Qu’en effet comme l’a très justement souligné Maître [K] [A] , établir une chaîne de dévolution successorale en l’état pour arriver aux propriétaires actuels des parkings litigieux est insurmontable notamment eu égard au caractère impécunieux du dossier.
Qu’ainsi celle-ci se trouve dans l’impossibilité d’exécuter sa mission telle que définie par l’ordonnance présidentielle du 2 mai 2018 à savoir accomplir toutes démarches et formalités nécessaires en vue de la vente aux enchères ou de gré à gré des places de stationnement qui appartenaient à la SCI [Adresse 2] GORBELLA.
Qu’il est ainsi démontré que l’administrateur provisoire ne peut à ce jour procéder au versement des charges de copropriété impayées, ni céder les biens.
Qu’il appartient au syndicat des copropriétaires de l’immeuble dénommé « l’Edison » de poursuivre la vente judiciaire des lots litigieux
Qu’il y a lieu par conséquent de débouter le syndicat des copropriétaires de l’immeuble dénommé « l’Edison » de sa demande et de confirmer le jugement déféré sur ce point.
2°) Sur les dépens et les dispositions de l’article 700 du Code de procédure civile
Attendu que l’article 696, alinéa 1, du Code de procédure civile dispose que « la partie perdante est condamnées aux dépens, à moins que le juge, par décision motivée, n’en mette la totalité ou une fraction à la charge d’une autre partie » ;
Qu’en l’espèce, il convient de confirmer le jugement querellé sur ce point et de condamner le syndicat des copropriétaires de l’immeuble dénommé « l’Edison » aux entiers dépens en cause d’appel.

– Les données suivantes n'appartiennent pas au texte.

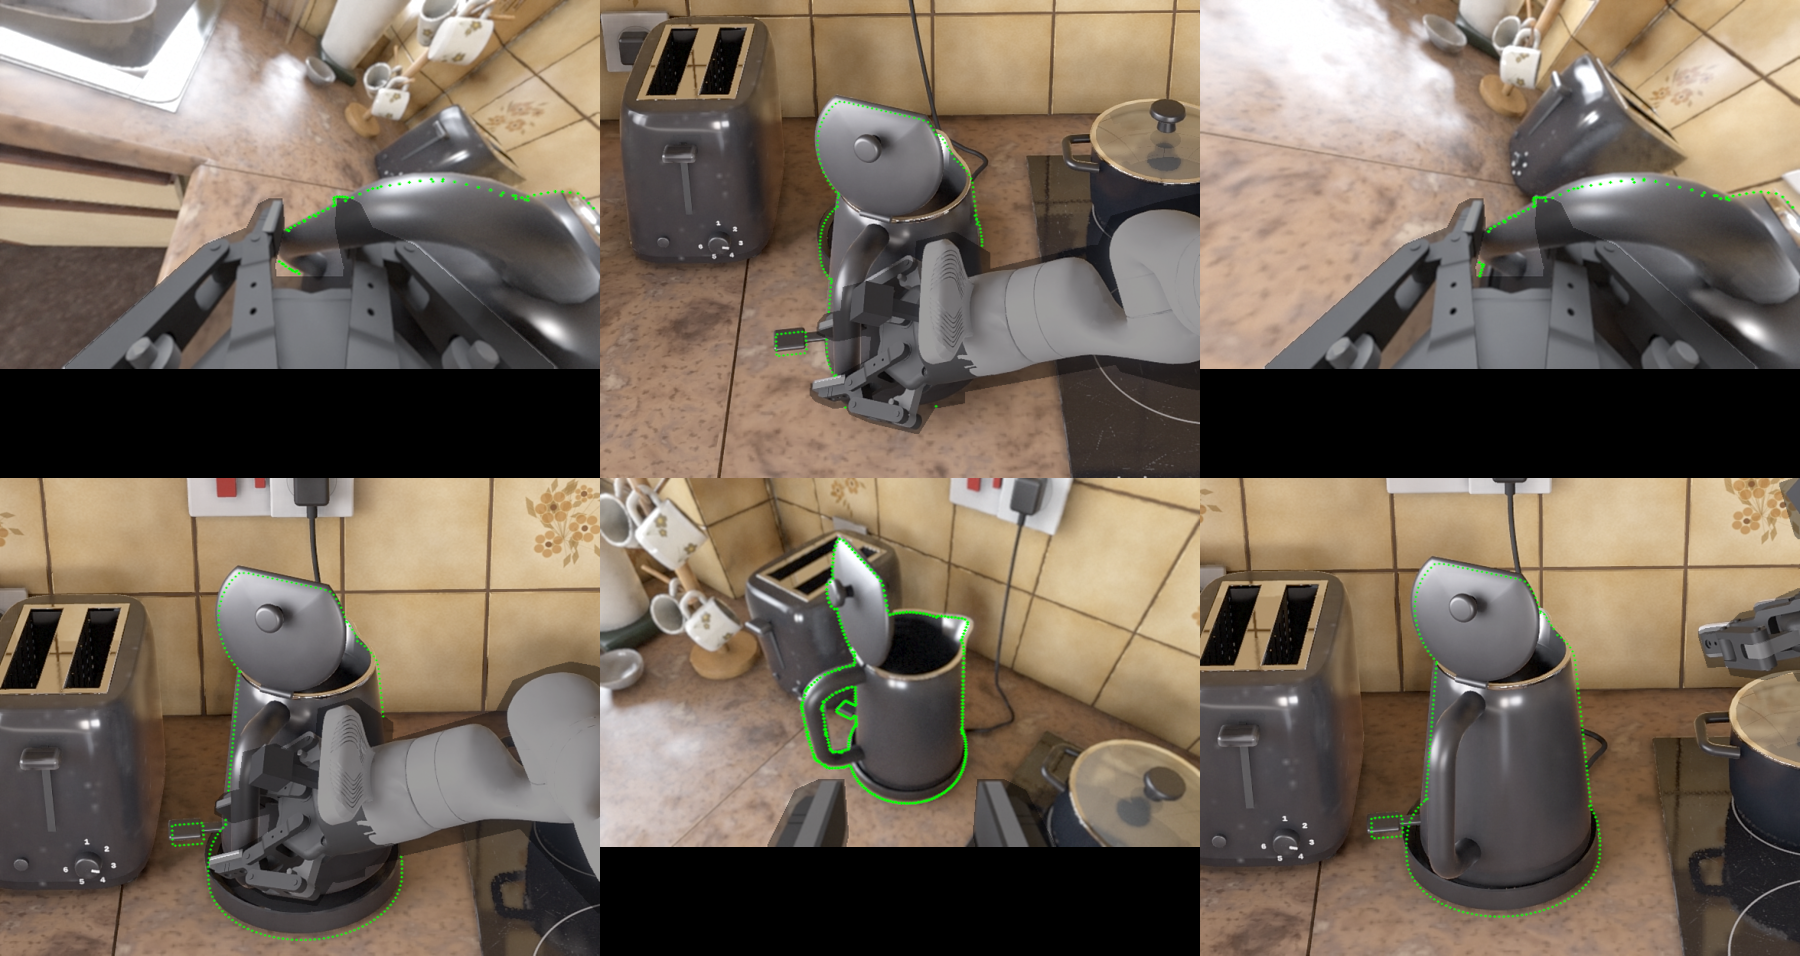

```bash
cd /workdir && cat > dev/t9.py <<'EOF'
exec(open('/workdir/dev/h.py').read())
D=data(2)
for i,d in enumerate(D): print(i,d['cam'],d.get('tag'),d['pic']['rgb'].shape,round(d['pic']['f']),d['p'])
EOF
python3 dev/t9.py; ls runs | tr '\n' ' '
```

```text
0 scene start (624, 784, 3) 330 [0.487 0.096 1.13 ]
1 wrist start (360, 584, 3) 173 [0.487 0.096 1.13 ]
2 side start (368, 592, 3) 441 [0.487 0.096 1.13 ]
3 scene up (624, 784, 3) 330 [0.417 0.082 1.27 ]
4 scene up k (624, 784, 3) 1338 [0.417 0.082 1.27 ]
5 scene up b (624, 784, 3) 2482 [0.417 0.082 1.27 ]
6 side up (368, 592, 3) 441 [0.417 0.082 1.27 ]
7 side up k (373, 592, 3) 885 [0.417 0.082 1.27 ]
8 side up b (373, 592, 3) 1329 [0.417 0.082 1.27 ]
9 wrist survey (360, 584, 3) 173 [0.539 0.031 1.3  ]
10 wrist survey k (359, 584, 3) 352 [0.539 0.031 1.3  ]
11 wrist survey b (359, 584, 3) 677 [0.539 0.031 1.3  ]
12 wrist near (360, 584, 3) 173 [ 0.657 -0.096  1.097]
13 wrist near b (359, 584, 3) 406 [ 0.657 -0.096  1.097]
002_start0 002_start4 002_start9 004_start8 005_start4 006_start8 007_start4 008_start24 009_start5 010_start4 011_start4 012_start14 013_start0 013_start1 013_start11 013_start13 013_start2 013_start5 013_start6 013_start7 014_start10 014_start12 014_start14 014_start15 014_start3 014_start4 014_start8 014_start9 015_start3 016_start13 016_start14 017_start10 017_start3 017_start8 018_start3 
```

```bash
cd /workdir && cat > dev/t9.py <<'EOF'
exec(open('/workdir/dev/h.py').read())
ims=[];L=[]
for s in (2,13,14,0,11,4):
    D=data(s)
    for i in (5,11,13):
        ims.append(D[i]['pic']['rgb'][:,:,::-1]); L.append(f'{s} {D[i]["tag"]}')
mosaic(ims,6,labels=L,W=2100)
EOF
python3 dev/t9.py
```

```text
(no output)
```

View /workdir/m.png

Attendu que l’article 700 du Code de procédure civile prévoit que le tribunal condamne la partie tenue aux dépens ou qui perd son procès à payer à l’autre partie la somme qu’il détermine, au titre des frais exposés et non compris dans les dépens, en tenant compte de l’équité et de la situation économique de la partie condamnée ;
Qu’il y a lieu de confirmer le jugement querellé sur ce point et de condamner le syndicat des copropriétaires de l’immeuble dénommé « l’Edison » au paiement de la somme de 2.000 euros au titre de l’article 700 du Code de procédure civile en cause d’appel.
PAR CES MOTIFS
Statuant par arrêt contradictoire, rendu en dernier ressort et par mise à disposition au greffe,
CONFIRME le jugement du tribunal judiciaire de Nice en date du 30 mars 2022 en toutes ses dispositions ;
Y AJOUTANT,
CONDAMNE le syndicat des copropriétaires de l’immeuble dénommé « l’Edison » représenté par son syndic en exercice le Cabinet BRUSTEL à payer à la SCP [I] -[A] prise en la personne de Maitre [K] [A], es qualité d’Administrateur provisoire de l’indivision émanant de la succession issus de la SCI [Adresse 2] GORBELLA la somme de 2.000 euros au titre de l’article 700 du Code de procédure civile en cause d’appel ;
CONDAMNE le syndicat des copropriétaires de l’immeuble dénommé « l’Edison » représenté par son syndic en exercice le Cabinet BRUSTEL aux dépens d’appel.